Friday, October 26, 2007

Growth hurts

For most of my life, I have avoided confrontation. Rather than confront burglars in the house, isn't it better to lock the door? Of course, not all confrontations are quite so clear-cut. The burglar knows he's doing something wrong, or if he doesn't, he at least knows he could be caught by the police or by an unexpected homeowner.

I don't like telling people they're doing something wrong; I'd rather they pay attention and not mess things up in the first place. On the other hand, when I mess things up, and if I'm liable to keep doing so, I want my friends and family to tell me.

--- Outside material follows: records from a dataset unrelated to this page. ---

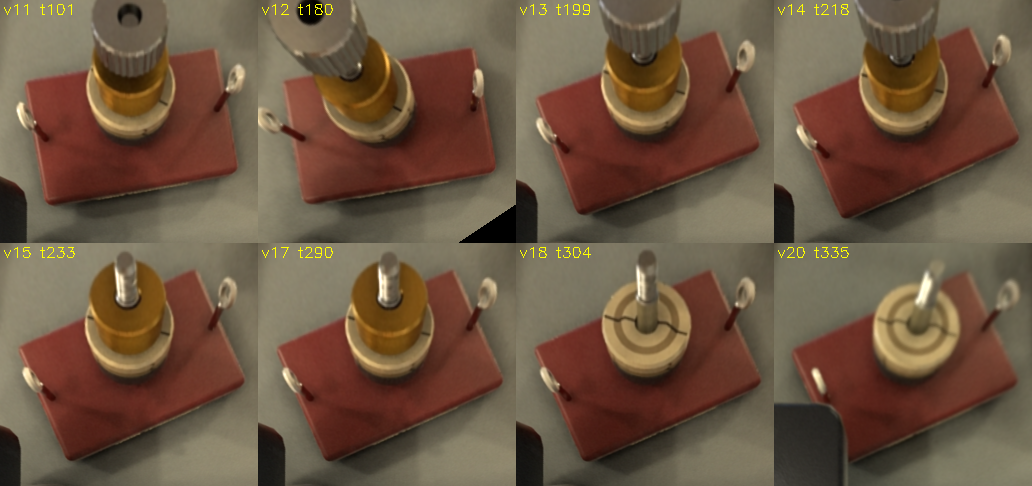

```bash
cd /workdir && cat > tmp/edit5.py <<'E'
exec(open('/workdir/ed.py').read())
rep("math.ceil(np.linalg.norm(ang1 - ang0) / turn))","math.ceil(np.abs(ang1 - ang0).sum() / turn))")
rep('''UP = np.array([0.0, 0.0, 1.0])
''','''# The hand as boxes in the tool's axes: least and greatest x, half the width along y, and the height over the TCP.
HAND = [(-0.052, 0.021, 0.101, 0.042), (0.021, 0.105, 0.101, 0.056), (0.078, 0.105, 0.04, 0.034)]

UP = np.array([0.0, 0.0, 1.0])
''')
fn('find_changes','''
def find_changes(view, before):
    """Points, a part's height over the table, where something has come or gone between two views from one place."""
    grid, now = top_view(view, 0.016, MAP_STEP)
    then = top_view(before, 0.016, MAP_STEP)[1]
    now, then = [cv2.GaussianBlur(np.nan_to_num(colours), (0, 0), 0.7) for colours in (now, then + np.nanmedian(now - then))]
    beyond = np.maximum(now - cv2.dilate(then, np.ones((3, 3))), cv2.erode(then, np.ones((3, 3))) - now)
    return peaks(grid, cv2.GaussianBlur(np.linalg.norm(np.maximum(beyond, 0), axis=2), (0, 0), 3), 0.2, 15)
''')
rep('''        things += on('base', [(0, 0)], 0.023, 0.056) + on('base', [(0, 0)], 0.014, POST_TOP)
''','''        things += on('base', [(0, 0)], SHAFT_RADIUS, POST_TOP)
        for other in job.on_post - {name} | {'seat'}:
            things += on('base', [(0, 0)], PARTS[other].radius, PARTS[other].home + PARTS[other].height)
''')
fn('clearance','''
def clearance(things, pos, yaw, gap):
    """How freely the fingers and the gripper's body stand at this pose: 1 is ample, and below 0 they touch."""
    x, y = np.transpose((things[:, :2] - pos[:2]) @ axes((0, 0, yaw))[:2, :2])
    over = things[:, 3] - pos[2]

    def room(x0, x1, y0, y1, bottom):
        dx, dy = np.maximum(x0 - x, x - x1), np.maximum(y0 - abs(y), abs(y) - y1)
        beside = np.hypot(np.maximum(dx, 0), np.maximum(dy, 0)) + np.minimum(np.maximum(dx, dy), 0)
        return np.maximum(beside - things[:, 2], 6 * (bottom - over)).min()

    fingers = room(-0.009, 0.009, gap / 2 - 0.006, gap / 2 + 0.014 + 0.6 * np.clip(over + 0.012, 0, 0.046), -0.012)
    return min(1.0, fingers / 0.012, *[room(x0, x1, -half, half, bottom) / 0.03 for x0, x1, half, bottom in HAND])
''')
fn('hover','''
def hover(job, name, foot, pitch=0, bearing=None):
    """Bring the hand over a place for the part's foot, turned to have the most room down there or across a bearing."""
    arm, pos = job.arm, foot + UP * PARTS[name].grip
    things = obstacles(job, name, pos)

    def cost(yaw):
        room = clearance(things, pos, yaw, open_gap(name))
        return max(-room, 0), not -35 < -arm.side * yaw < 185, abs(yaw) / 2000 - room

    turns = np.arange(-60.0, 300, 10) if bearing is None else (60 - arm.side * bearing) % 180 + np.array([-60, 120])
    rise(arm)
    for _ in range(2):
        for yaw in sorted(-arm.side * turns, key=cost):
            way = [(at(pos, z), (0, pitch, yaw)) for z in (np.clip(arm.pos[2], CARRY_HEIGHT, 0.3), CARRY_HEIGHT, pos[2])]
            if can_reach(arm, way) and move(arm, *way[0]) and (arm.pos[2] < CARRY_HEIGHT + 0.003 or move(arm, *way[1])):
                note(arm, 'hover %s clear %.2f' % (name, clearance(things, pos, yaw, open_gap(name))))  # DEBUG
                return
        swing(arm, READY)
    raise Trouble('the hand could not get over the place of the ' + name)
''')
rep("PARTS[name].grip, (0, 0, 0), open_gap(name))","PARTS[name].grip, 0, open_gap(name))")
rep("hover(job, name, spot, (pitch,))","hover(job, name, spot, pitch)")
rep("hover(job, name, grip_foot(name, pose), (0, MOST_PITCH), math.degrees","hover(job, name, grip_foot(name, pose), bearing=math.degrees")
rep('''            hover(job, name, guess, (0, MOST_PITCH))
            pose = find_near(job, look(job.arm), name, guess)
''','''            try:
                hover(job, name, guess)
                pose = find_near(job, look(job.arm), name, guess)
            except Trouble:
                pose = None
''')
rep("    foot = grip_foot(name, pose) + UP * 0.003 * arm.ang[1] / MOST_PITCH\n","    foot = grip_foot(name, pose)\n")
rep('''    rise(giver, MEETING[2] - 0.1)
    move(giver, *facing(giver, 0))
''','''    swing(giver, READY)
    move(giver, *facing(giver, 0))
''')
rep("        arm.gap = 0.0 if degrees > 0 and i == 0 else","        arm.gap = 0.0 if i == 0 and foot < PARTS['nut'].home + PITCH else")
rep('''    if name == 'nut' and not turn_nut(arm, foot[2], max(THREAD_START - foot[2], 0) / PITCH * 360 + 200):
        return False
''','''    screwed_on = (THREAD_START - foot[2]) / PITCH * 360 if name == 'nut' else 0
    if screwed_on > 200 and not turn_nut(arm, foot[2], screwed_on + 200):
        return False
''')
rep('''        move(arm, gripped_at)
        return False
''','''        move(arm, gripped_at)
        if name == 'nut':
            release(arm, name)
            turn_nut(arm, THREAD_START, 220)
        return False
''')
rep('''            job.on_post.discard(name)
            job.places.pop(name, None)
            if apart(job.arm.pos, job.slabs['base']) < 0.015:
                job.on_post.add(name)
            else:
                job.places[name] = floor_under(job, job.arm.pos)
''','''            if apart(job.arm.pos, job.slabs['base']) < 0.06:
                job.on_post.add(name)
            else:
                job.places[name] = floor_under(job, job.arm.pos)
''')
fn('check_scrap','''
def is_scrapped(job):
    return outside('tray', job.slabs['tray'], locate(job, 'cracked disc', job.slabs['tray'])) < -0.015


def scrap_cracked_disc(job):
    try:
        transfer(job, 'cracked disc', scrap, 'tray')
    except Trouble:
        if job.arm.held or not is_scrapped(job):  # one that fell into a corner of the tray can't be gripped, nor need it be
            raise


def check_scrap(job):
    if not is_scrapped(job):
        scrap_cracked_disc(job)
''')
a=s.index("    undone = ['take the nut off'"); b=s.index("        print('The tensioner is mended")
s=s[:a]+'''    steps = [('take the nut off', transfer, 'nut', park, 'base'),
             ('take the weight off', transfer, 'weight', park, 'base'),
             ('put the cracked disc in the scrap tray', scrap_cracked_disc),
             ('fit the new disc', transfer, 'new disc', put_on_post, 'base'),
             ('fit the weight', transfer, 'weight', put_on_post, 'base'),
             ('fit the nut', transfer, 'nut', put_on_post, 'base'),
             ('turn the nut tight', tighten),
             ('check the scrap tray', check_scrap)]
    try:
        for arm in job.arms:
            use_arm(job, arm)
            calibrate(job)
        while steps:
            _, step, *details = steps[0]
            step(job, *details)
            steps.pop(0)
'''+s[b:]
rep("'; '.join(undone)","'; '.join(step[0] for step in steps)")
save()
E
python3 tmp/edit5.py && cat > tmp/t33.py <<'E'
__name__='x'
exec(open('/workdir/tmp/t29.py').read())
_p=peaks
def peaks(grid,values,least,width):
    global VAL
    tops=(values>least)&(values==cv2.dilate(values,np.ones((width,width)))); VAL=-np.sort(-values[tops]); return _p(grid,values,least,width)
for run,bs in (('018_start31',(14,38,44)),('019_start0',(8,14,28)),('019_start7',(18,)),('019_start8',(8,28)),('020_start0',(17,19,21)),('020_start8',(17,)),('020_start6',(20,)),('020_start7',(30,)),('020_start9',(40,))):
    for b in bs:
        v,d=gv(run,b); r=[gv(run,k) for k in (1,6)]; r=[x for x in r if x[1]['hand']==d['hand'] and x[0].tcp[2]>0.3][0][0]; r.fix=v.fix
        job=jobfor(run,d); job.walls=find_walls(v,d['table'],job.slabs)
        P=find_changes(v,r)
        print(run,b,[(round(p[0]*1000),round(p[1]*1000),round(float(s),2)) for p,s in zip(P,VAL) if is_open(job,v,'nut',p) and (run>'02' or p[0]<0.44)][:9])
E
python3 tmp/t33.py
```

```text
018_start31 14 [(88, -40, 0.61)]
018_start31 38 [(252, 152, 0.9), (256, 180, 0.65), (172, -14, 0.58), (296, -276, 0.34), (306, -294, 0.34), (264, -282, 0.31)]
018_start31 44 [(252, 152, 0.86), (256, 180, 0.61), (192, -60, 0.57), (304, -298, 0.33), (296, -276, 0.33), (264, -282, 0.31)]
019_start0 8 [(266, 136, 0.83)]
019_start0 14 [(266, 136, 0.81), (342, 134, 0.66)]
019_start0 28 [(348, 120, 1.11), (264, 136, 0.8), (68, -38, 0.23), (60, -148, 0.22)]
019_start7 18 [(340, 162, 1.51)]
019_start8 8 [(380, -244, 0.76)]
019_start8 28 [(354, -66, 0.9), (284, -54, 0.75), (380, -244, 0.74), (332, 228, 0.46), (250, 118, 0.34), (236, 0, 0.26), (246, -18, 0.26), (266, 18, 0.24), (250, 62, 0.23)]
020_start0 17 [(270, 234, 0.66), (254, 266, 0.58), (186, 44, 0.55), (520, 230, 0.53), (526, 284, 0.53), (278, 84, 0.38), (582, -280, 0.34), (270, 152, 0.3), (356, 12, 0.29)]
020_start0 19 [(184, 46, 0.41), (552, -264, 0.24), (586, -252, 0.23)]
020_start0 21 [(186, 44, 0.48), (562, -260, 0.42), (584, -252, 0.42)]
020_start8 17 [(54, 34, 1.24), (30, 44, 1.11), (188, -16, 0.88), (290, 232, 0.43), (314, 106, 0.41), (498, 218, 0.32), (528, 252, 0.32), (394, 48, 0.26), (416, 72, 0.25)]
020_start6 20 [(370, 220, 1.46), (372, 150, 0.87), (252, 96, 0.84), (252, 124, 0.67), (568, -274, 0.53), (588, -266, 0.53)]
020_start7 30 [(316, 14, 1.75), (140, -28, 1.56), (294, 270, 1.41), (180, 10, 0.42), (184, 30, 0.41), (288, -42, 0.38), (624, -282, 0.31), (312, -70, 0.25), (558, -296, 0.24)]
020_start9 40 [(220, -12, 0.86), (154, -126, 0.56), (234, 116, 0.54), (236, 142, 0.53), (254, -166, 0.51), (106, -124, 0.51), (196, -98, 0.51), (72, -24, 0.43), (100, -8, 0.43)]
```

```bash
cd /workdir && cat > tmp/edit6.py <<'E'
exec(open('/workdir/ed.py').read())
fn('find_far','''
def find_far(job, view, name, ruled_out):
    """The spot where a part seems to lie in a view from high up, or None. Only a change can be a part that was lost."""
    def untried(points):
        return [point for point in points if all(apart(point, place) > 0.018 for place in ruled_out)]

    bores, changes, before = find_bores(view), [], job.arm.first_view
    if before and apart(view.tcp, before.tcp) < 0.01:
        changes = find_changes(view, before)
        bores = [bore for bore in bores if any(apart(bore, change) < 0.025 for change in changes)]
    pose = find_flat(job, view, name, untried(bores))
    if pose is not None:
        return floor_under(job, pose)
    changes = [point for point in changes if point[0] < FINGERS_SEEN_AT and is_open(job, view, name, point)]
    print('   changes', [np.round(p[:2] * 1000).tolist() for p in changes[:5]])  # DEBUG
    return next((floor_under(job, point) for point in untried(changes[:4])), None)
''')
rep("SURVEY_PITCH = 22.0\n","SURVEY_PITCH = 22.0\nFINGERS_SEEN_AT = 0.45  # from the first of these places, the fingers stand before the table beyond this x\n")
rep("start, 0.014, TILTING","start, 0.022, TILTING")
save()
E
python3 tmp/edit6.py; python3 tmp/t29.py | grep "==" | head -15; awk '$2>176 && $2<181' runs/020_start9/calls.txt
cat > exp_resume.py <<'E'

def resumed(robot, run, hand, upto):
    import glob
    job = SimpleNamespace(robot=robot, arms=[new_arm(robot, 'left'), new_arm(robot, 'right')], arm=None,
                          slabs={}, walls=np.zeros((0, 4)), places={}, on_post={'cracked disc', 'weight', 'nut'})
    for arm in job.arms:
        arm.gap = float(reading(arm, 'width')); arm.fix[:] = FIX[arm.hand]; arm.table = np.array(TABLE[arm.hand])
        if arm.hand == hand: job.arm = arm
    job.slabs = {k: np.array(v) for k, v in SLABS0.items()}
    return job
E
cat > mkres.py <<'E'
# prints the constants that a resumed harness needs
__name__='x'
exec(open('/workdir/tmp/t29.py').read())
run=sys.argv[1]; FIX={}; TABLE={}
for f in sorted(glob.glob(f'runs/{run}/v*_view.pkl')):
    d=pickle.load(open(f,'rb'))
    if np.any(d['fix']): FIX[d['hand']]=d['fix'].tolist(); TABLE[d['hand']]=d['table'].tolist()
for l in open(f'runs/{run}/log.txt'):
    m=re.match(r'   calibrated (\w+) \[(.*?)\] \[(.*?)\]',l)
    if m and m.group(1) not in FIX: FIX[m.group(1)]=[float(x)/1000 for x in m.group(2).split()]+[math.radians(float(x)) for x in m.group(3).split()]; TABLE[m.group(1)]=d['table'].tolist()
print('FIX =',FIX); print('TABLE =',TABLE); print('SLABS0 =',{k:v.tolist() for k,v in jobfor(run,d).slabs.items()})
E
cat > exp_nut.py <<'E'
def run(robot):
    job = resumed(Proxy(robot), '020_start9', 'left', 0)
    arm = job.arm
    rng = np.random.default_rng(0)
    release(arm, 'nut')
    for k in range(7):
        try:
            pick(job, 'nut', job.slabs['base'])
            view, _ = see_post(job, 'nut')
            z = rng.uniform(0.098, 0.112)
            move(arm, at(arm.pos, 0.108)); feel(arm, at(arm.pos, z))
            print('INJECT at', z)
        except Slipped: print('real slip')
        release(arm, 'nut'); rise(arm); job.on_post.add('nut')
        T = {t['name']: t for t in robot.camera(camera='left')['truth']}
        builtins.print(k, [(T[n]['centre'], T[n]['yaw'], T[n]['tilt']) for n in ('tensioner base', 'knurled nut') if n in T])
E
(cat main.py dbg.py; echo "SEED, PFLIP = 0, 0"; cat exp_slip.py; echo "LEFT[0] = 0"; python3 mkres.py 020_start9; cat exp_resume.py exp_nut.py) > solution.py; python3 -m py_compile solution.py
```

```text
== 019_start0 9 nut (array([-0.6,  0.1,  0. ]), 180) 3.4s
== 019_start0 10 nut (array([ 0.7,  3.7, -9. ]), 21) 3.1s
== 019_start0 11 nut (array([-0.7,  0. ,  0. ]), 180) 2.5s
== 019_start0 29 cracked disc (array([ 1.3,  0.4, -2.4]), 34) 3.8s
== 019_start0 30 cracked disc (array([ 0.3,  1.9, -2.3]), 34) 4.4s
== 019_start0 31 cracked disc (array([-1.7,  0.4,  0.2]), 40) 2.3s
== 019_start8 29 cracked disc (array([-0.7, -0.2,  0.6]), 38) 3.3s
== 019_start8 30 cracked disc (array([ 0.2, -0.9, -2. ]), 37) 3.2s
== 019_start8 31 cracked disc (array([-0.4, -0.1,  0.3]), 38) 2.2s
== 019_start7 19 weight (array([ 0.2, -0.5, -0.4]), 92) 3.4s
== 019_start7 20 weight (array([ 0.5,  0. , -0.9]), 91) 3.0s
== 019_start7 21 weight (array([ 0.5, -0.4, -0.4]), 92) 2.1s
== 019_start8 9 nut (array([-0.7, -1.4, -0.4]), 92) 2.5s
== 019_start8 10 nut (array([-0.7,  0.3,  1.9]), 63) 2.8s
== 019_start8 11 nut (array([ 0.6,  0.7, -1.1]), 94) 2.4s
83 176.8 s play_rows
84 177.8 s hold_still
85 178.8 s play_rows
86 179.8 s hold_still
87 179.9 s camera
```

So why am I afraid to tell people stuff -- the kind of stuff I wish they'd tell me when I need it? Probably it's for the same reason people are afraid to tell me; they're afraid I won't take it well, that I'll give them a bunch of guff. And of course sometimes they're right, although I hope I do that less often, now that I'm less young and less foolish than I used to be.

I have two things to think about now:
  1. I need to
    • be willing to accept corrective feedback, and
    • invite people to give me that corrective feedback
  2. I need to offer such feedback appropriately

Which reminds me of Ezra 7:10, which says:
For Ezra had devoted himself to the study and observance of the Law of the Lord, and to teaching its decrees and laws in Israel.
My tendency has been to do a little of the first, and less of the second.

Well, what's the problem with that, anyway? It's not that I won't get to heaven; rather, it's that I won't grow as much as I can and should. Will it hurt? Golly, it hurts my stomach already just thinking about a conversation I have to have soon.

I'll let you know how it goes.

Monday, October 15, 2007

What does the gospel promise?

We had dinner last night with some friends, including a couple who don't share our faith. At one point, I mentioned something I read in Yancey's Reaching for the Invisible God: the good news that I'm already forgiven and that I will one day be made perfect.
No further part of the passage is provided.